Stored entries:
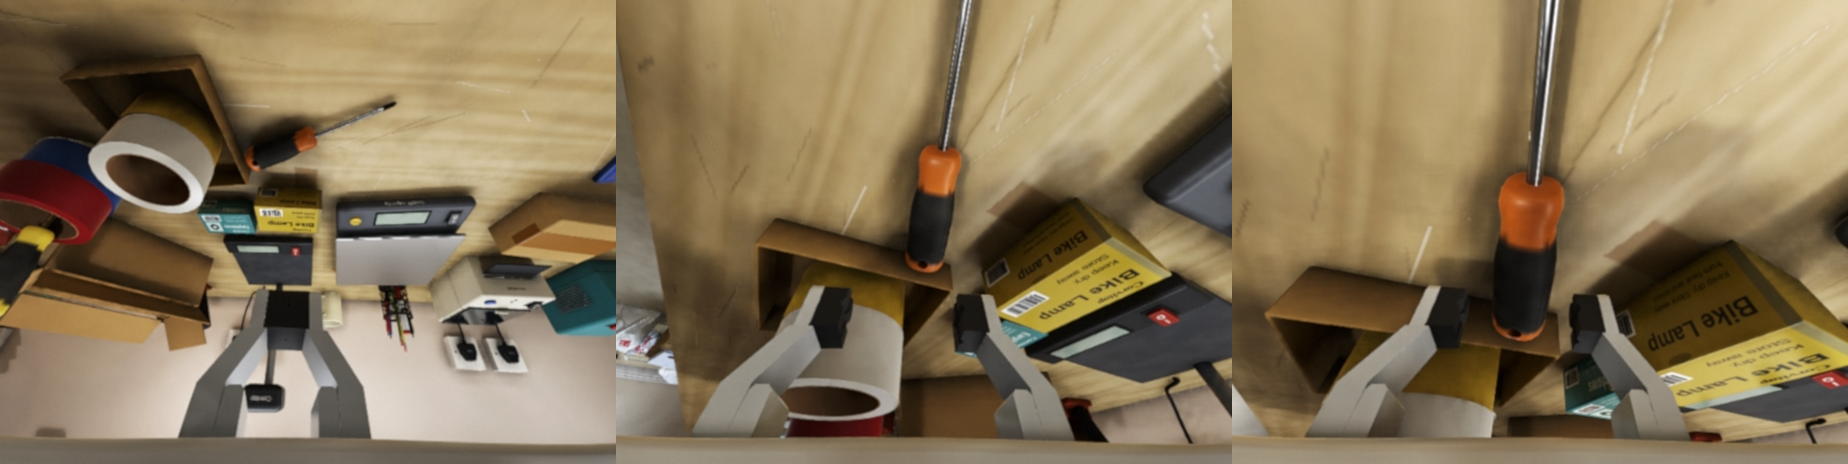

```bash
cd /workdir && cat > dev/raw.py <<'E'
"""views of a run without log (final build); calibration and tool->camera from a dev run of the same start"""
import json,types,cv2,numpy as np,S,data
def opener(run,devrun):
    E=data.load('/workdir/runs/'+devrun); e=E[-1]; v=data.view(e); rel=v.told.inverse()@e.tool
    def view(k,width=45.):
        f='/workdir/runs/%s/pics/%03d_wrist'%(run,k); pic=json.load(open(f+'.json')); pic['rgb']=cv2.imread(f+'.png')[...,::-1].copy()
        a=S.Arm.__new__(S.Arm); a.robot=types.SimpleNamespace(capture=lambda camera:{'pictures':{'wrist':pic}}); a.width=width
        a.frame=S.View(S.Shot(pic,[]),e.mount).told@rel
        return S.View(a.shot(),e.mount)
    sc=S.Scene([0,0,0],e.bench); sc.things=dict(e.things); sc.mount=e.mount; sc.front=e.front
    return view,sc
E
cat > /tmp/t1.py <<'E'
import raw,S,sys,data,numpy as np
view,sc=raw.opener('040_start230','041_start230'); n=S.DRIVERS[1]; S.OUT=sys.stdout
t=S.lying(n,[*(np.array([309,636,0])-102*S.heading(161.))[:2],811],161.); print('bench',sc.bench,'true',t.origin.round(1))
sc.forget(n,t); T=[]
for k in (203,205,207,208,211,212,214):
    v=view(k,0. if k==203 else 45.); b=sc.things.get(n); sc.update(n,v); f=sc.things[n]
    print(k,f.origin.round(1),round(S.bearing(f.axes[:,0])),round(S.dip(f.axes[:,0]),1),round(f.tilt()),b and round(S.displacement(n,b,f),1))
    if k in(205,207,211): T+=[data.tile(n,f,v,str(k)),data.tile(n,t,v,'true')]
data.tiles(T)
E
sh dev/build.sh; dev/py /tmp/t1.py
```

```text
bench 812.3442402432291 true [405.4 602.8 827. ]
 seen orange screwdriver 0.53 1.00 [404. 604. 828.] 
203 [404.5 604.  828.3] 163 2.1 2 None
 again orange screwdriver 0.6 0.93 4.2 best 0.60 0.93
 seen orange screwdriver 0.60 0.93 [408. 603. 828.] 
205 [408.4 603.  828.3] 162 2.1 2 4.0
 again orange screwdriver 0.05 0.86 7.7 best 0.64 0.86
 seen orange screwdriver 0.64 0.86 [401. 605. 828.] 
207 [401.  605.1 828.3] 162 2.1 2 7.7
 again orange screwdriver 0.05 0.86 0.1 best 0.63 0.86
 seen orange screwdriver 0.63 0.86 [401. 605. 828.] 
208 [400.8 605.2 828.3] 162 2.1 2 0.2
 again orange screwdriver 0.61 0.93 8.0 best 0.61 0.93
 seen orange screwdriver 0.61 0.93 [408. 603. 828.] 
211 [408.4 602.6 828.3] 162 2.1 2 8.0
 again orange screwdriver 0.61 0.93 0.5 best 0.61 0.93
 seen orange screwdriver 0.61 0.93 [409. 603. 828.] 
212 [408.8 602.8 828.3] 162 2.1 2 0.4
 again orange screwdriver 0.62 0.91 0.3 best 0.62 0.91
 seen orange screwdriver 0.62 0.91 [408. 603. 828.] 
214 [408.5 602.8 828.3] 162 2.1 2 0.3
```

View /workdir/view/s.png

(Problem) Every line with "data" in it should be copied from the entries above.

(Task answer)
import json,types,cv2,numpy as np,S,data
    E=data.load('/workdir/runs/'+devrun); e=E[-1]; v=data.view(e); rel=v.told.inverse()@e.tool
import raw,S,sys,data,numpy as np
    if k in(205,207,211): T+=[data.tile(n,f,v,str(k)),data.tile(n,t,v,'true')]
data.tiles(T)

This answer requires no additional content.